In Appreciation of… Scream

People are strange and there’s no accounting for taste – great opening line to an article, isn’t it? But it’s true. What you love, I may hate. What you hate, I may love; I mean I even have a bit of a liking for Highlander II: The Quickening (I have no defence). Ask yourself this question – what would your favourite film franchise/franchises be? If you love Star Trek, Star Wars and Indiana Jones then you’re probably a child of the 70s and 80s, if you said X-Men (or any comic book franchise) then you’re probably a child of the noughties. If you said Halloween, Friday 13th or Nightmare on Elm Street then you are a horror film devotee. It’s here that I revert to the opening line, people are strange and there is no accounting for taste and that is never better exemplified by a discussion on film – you can like/love/adore whatever film you want to, for whatever reason you want to. I am willing to risk further ridicule (Highlander II, can’t come back from that) and say that the franchise particularly close to my heart is… Scream.

Scream Franhcise Poster Courtney Cox Neve Cambell- HeadStuff.ORG

Okay, lets get this straight from the start; I’m not a total slasher film geek but I do have a serious soft spot for one of the most loved and, conversely, most maligned horror sub-genres. By the time I was old enough to get into horror films Jason Takes Manhattan (Part VIII) was hitting our video shop shelves, as was Halloween 5: The Revenge of Michael Myers. Both of these, I hope you will agree, are terrible films, tired and worn out instalments in franchises that were rapidly becoming ridiculous and lazy. As I grew older I became more familiar with the originals of the Nightmare on Elm Street series, the Michael and Jason films, Child’s Play, Texas Chainsaw Massacre etc. and found that I loved them (I was a strange child). But there was one problem, none of these iconic horror films belonged to my generation. By the mid 1990s the slasher genre was a joke, at 75 years of age Donald Pleasance was still making Halloween films for god sake. It was a dead genre until Kevin Williamson, a film student at the time, decided to write a little film he called Scary Movie.
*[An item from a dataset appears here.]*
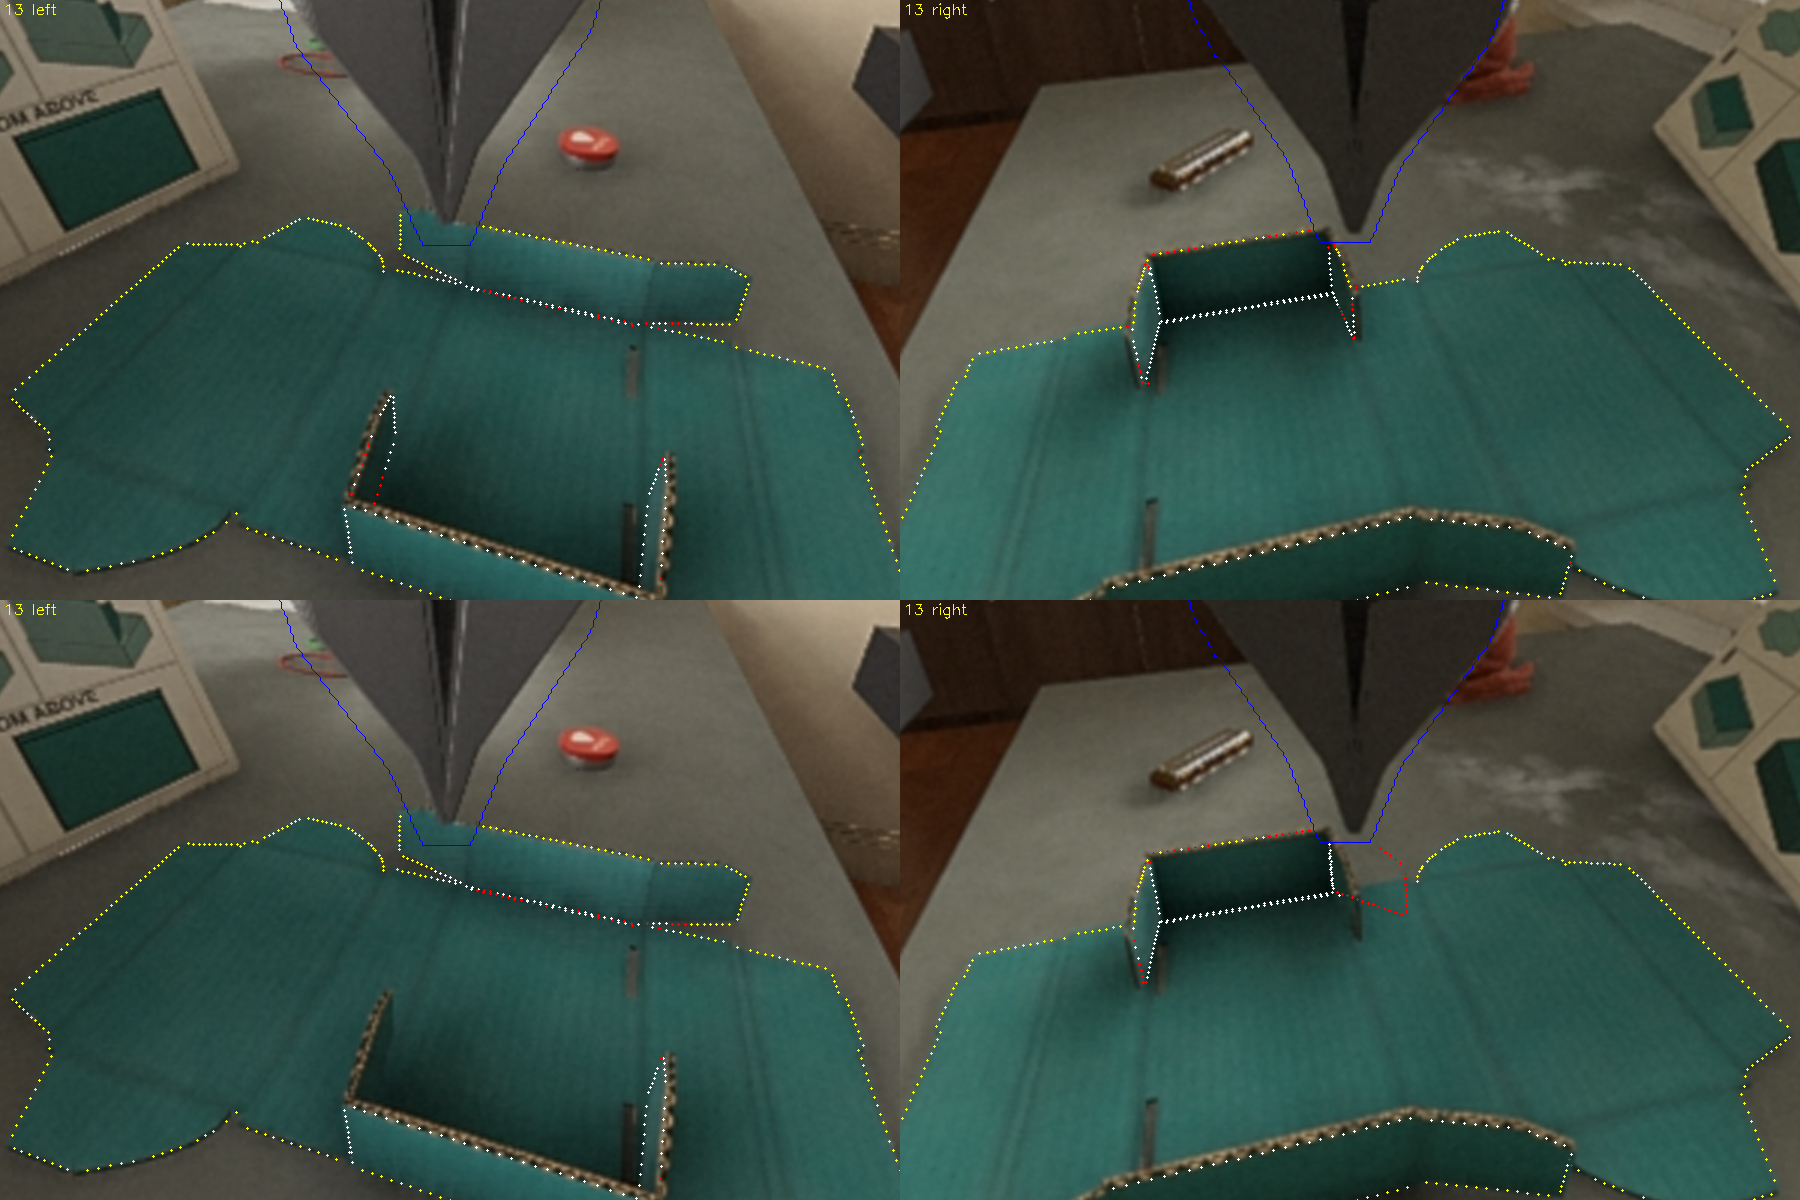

Of course, this was not the Scary Movie that we all know and loathe (okay, maybe it’s just me that loathes it); it soon garnered another name – Scream.

 

I was fourteen years old when Scream was released and at this stage every penny I had was spent on film magazines and adding to my growing VHS collection (yes, you read that correctly – VHS collection.) Of course I didn’t get to see it on the big screen, being just a little bit too young at the time so, for me, Scream was the one that got away. By the age of fourteen I had cut through most of the Halloween and Friday the 13th back catalogue as well as the Nightmare on Elm Street series and countless others, I was no horror novice let me tell you yet Scream, a modestly budgeted slasher flick was the one that captured my imagination. Why? I dunno. Why do people like certain colours or days of the week? We just do. Anyway, one Saturday afternoon an uncle of mine who happened to live next door asked me if I would return a film he had rented the night before. As fate would have it, the film he had rented was Scream. Containing my excitement was difficult – I hoped the smoking trail or the Graham-shaped hole in his door didn’t give me away. Fear not, Scream did get returned to the video store, but via a detour through my own VCR machine. I was rapt from start to finish – I had just found a horror franchise that was mine.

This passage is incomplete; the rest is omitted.